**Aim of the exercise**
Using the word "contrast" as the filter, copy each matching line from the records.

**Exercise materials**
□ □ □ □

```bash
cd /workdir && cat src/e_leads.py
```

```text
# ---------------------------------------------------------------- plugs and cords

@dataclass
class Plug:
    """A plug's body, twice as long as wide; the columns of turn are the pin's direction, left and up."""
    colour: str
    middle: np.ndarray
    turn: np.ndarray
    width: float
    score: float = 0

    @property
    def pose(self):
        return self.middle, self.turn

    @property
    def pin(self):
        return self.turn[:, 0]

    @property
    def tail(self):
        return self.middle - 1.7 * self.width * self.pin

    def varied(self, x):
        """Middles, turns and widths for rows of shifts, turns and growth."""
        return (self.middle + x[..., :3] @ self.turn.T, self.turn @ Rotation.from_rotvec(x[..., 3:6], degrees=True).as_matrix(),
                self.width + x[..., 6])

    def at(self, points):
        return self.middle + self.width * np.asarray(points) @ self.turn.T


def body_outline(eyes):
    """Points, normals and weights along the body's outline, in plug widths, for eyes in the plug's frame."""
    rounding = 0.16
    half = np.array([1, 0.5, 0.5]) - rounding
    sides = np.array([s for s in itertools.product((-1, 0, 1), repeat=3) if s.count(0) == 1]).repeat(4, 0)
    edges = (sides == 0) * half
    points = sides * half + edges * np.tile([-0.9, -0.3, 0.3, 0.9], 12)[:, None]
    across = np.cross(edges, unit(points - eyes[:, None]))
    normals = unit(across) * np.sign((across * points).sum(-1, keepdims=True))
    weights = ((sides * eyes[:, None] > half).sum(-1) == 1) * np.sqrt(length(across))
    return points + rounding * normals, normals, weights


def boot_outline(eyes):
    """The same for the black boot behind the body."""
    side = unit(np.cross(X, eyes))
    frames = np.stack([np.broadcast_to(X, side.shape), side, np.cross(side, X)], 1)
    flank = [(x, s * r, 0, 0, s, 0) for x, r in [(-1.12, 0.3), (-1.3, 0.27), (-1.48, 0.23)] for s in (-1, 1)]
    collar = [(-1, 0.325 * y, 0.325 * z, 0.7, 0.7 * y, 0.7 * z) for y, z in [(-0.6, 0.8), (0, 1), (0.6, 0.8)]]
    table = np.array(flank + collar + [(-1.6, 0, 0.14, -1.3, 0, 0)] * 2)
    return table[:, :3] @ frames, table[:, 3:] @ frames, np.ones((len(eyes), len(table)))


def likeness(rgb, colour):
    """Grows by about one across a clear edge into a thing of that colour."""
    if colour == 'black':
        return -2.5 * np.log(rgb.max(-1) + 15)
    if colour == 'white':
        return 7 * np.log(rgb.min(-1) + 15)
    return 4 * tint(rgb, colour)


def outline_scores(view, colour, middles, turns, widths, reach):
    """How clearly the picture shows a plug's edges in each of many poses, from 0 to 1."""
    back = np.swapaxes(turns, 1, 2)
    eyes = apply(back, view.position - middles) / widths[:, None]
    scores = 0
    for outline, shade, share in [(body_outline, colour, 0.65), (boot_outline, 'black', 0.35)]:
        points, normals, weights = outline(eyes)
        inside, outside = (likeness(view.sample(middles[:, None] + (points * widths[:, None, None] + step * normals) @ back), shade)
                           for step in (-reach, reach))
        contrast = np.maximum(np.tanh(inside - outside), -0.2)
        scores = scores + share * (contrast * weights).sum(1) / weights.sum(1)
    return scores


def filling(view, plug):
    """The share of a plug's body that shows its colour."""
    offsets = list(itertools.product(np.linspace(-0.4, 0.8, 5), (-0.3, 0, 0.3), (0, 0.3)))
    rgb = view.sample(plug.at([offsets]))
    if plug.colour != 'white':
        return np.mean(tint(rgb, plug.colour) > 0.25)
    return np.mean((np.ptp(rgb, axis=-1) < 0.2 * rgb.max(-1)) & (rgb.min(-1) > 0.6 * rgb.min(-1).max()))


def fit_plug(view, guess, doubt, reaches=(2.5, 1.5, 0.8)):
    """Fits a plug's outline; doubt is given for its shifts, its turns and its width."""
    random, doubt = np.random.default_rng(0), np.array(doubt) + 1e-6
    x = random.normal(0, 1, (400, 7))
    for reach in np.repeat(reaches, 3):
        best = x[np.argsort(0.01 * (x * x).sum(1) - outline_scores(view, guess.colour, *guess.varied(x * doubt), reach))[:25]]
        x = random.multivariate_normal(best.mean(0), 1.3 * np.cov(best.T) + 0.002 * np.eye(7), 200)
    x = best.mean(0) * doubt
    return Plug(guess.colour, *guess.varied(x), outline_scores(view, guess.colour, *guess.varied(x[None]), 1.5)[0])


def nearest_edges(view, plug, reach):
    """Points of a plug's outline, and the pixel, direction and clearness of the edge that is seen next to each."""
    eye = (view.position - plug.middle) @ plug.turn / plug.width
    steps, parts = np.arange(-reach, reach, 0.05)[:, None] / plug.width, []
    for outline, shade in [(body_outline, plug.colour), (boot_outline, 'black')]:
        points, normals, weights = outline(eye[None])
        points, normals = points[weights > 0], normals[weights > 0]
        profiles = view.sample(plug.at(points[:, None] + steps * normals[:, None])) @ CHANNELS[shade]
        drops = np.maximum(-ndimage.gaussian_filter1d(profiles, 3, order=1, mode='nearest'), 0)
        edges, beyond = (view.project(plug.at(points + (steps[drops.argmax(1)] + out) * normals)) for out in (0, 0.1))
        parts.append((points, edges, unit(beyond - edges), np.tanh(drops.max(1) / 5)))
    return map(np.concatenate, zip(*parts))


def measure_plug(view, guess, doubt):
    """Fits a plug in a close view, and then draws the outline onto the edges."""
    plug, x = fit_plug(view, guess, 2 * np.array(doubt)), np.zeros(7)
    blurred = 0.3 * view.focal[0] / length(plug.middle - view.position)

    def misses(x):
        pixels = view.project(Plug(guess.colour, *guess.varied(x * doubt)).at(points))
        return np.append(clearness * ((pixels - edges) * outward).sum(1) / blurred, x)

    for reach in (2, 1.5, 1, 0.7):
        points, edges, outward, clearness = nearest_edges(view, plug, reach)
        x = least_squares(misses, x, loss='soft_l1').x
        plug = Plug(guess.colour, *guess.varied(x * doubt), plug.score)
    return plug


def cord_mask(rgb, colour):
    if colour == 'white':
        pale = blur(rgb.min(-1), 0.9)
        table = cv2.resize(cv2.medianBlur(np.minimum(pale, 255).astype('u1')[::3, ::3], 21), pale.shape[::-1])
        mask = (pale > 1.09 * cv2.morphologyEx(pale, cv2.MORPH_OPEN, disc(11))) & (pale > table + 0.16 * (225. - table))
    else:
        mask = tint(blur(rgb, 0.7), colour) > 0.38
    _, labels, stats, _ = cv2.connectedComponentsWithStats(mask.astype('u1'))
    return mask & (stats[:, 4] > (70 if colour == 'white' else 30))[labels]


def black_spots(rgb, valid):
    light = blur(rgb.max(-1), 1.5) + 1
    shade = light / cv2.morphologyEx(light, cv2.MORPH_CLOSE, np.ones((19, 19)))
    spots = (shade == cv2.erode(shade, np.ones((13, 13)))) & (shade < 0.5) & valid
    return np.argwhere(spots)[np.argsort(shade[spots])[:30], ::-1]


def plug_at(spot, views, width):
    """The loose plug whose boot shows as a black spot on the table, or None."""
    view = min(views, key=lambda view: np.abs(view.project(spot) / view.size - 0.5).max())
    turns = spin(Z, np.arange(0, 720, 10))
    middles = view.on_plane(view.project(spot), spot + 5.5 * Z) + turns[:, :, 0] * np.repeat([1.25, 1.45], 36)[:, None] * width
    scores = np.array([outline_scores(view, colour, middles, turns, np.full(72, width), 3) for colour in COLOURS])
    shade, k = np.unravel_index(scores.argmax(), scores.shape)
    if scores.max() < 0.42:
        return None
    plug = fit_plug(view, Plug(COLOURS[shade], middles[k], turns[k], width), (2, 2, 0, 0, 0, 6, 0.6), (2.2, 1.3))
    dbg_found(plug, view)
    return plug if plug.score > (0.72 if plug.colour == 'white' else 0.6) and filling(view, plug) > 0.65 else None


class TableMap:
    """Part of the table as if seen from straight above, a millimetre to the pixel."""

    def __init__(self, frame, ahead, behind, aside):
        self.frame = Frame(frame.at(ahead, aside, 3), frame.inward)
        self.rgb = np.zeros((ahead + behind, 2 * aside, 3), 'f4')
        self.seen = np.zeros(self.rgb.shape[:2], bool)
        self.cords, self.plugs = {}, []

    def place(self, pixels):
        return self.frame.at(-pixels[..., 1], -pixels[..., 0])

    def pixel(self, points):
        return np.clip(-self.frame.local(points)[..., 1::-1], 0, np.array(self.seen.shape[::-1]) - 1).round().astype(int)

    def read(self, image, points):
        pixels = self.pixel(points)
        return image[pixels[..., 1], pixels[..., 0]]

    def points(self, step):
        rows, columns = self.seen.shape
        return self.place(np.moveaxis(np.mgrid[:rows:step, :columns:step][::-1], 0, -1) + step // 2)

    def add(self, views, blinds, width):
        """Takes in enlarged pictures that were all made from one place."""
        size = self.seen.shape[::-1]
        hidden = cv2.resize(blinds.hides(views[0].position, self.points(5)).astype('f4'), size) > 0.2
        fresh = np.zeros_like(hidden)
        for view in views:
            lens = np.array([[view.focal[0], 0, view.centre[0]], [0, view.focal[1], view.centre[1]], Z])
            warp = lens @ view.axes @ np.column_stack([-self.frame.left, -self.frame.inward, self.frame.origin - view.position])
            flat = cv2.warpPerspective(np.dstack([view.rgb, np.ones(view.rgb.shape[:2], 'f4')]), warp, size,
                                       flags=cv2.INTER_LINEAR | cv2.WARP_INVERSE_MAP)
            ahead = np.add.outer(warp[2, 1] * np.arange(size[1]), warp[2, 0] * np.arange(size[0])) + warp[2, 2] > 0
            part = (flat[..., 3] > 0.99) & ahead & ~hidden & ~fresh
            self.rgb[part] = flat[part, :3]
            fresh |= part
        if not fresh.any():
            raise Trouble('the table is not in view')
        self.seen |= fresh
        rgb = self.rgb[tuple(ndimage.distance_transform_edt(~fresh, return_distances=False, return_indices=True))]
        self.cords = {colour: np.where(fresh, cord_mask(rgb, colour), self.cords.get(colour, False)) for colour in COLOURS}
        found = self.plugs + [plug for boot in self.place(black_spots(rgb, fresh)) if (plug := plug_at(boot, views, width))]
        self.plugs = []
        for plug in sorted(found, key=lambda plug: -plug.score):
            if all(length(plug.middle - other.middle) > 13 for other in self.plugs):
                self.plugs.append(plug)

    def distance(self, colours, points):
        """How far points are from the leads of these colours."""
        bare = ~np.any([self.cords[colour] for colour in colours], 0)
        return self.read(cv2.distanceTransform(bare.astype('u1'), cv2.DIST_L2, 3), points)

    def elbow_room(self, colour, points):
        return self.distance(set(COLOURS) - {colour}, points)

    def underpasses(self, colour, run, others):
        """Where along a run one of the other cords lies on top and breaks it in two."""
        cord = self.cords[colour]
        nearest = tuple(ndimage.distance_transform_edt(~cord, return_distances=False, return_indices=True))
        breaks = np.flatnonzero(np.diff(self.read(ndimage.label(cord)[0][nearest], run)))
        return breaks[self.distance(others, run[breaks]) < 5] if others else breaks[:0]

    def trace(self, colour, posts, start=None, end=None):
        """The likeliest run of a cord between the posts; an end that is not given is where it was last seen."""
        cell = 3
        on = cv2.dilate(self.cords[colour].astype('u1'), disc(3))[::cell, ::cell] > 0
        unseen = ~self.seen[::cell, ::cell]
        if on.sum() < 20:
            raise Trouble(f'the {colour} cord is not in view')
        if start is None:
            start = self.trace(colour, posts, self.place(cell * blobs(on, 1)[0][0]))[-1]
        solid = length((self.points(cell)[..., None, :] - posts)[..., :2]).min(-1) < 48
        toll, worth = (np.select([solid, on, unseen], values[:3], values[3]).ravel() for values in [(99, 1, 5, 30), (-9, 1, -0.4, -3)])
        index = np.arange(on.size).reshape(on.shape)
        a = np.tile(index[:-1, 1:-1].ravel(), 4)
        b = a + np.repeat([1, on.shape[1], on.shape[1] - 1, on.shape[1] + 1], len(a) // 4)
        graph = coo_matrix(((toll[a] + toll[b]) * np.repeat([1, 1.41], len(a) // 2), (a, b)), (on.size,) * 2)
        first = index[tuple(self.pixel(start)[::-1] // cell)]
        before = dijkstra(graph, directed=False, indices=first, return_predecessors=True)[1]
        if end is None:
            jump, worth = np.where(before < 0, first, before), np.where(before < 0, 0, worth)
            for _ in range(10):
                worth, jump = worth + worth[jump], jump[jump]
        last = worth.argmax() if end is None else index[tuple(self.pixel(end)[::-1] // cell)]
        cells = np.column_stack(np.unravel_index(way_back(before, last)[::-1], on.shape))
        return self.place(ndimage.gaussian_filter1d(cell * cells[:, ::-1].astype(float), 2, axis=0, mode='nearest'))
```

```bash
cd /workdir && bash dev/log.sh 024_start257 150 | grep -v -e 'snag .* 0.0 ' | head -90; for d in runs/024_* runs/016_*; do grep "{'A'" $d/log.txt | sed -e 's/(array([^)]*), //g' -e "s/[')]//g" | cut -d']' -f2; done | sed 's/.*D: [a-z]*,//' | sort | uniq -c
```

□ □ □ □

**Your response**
        contrast = np.maximum(np.tanh(inside - outside), -0.2)
        scores = scores + share * (contrast * weights).sum(1) / weights.sum(1)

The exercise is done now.